After more than a decade of bitter deadlock and hurtful division in the Church of England, there is a chance that this will be the year progress is made towards answering Bishop Bayes’ prayers. In April, a church-wide consultation on sexuality will come to an end, with its findings due to be published in the autumn under the title Listening to the Whole Church. The intention, according to the bishop of London, the Right Rev Sarah Mullally, is to find “a way forward for the church in relation to human identity, sexuality, relationships and marriage”. A commitment has been made to establishing a clear direction of travel at a General Synod in February 2023.

This moment of reckoning was intended to come earlier, but the pandemic intervened. Opting to follow in the footsteps of Wales and Scotland (where the Episcopal Church allowed same-sex marriage back in 2017) would begin a healing process, after what the archbishop of Canterbury, Justin Welby, has described as the “hurt and unnecessary suffering” caused to LGBT+ Christians by a protracted, tortured debate. Many believers have been made to feel like second-class members of the church. It is an absurdity that gay and lesbian English Anglicans should be obliged to travel to Cardiff or Edinburgh for a church blessing or wedding, and the requirement that gay Anglican clergy remain celibate in relationships has blighted lives and fostered an un-Christian culture of suspicion and surveillance. As senior clergy have argued, the church’s rigid stance on same-sex relationships is undermining its outreach efforts, particularly in relation to the young.

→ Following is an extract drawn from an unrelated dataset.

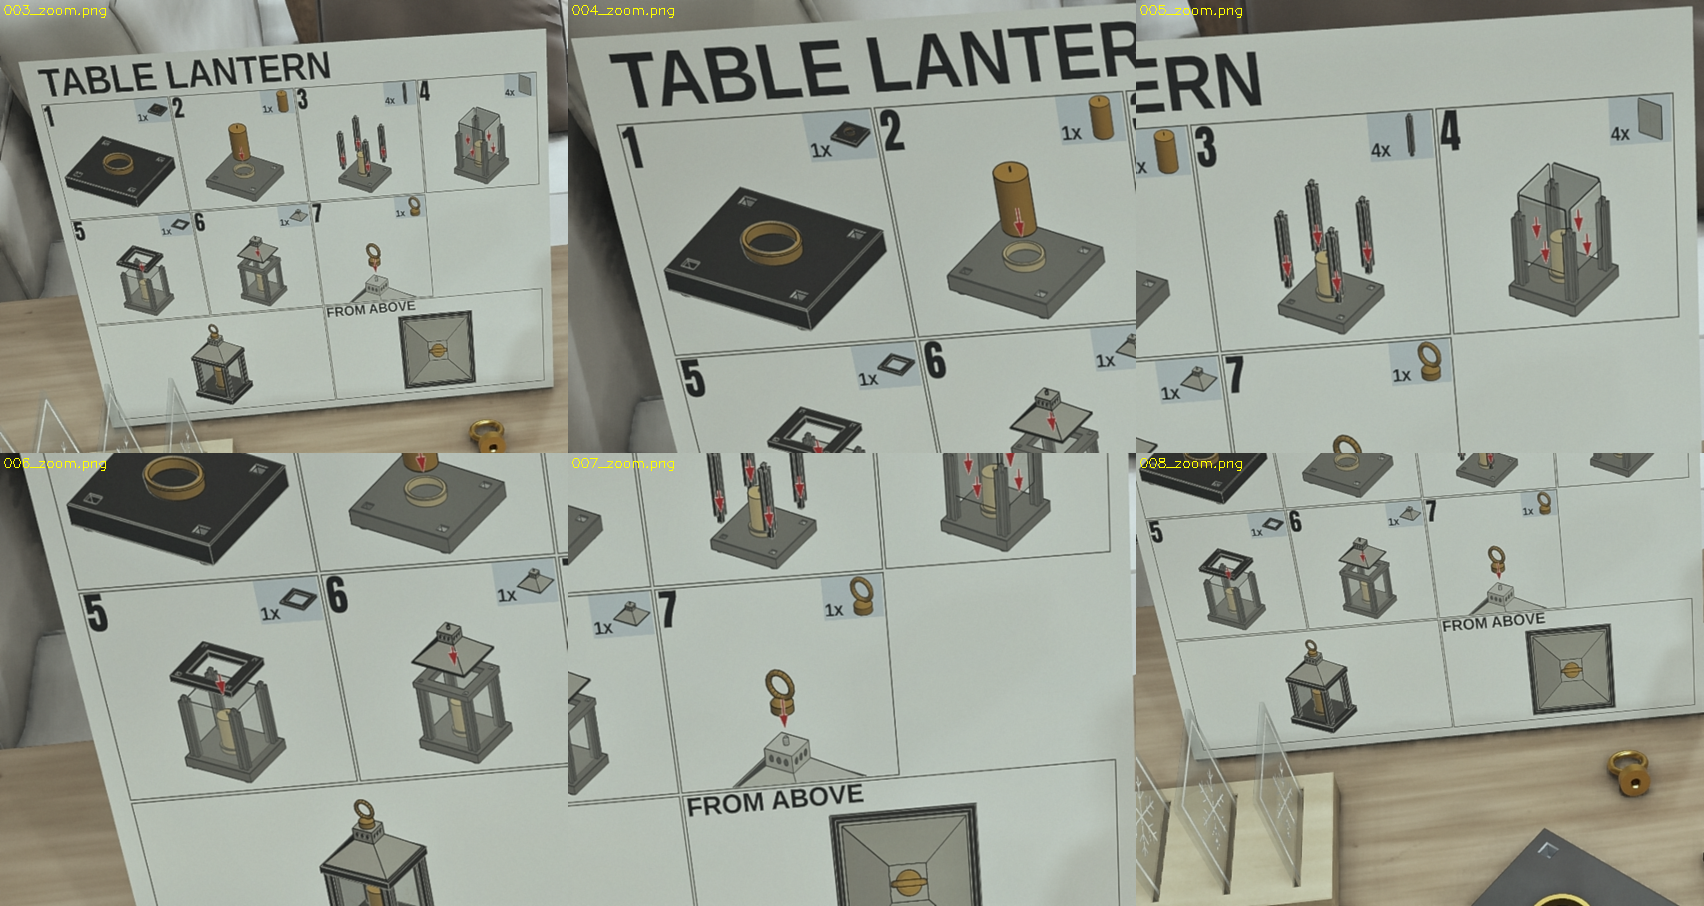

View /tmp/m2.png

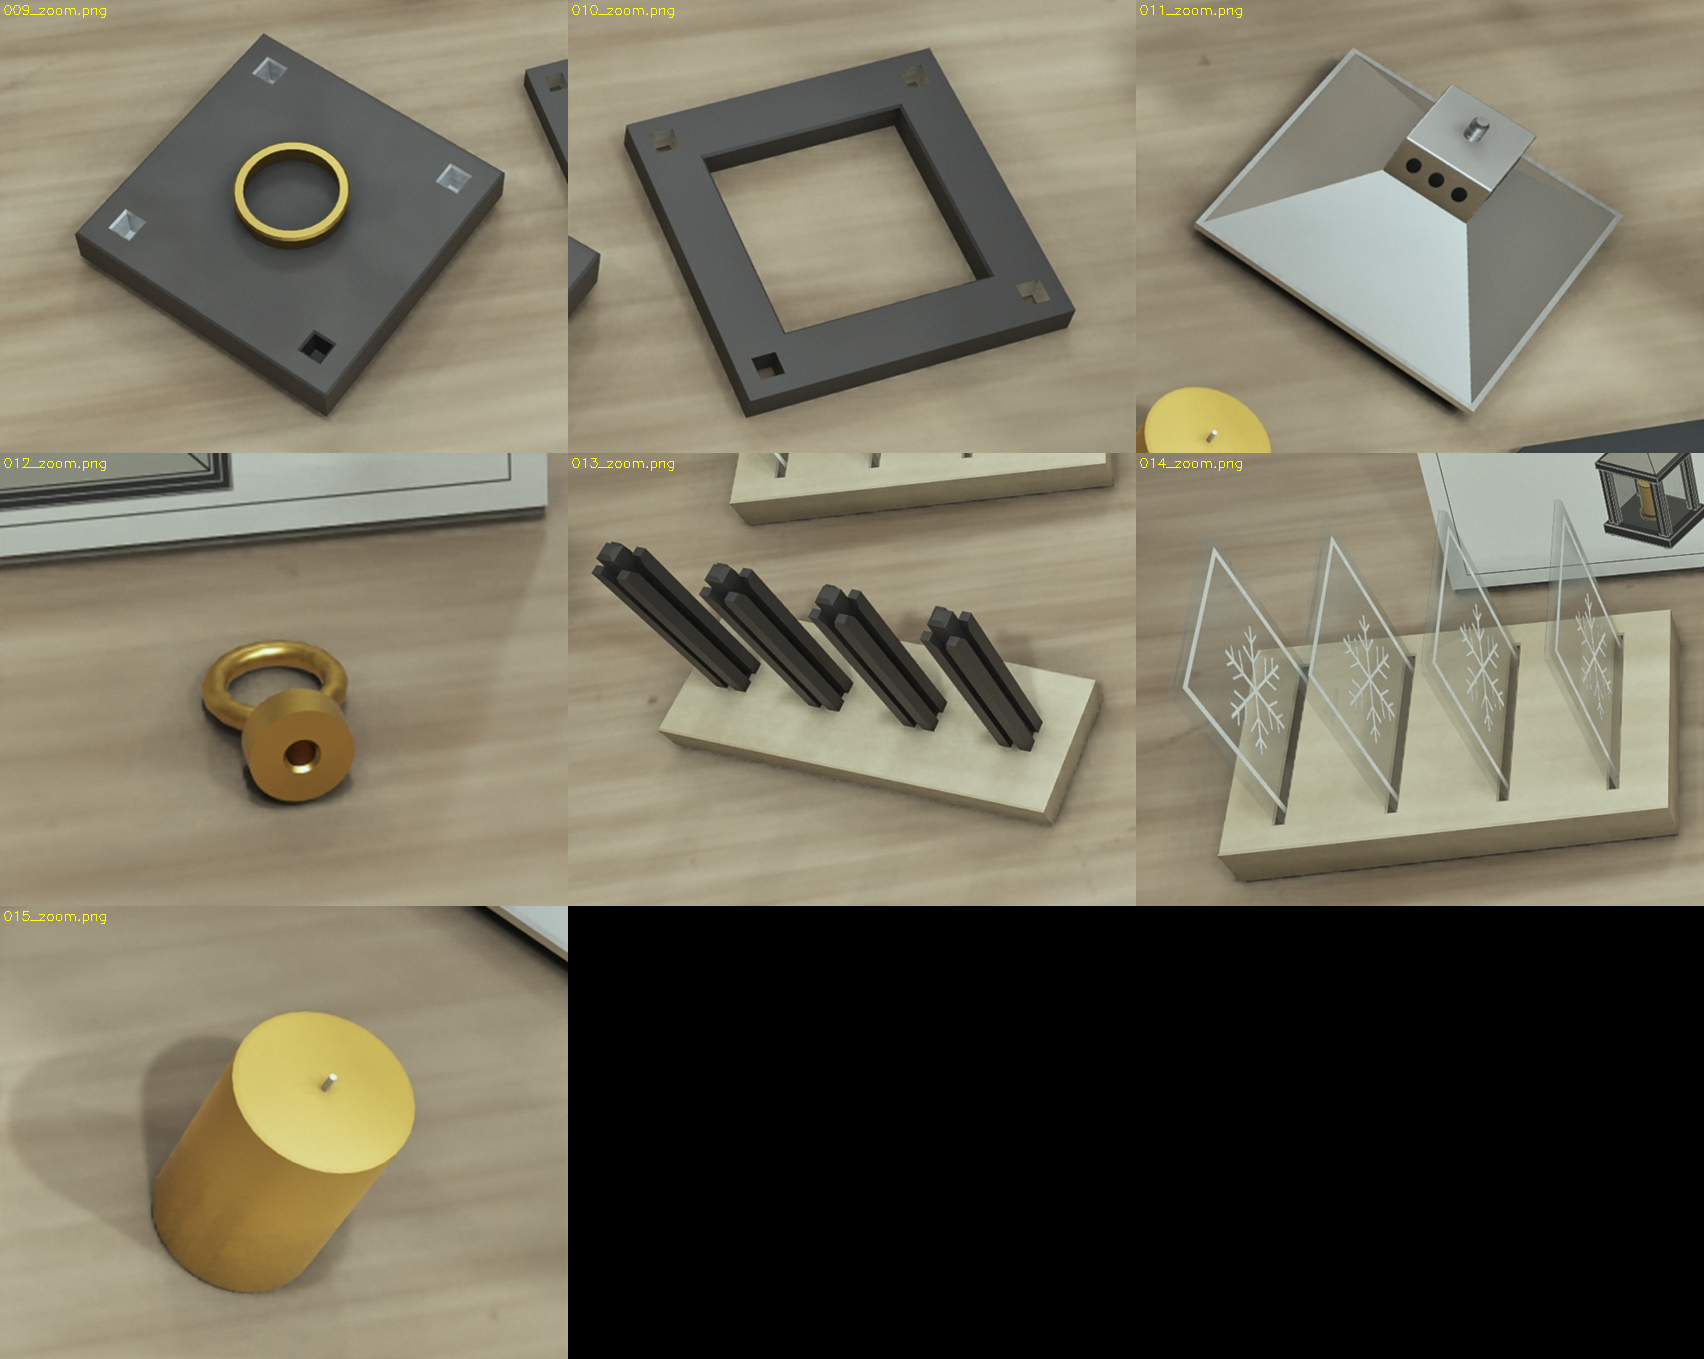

Theological conservatives have argued that any change to traditional teaching on sexuality should be approved by the worldwide Anglican Communion, which has 85 million members. Given the strong opposition of almost all African Anglican churches to wider LGBT+ rights, this would in effect ensure the preservation of the status quo in perpetuity. But within the Communion, each national church is independent. As Bishop Mullally has clarified, the way forward “is a Church of England decision”.

When the time comes to make that decision early next year, it will need to be taken in an atmosphere of mutual respect and compromise. The Church in Wales has agreed a “conscience clause” allowing individual clergy members to opt out of offering blessings to same-sex couples. But as the Church of England seeks to renew itself in the context of declining congregations, it should be bold in reading the signs of the times rather than rely on narrow readings of scripture. The gospels convey a message of loving inclusivity; England’s established church should reflect that.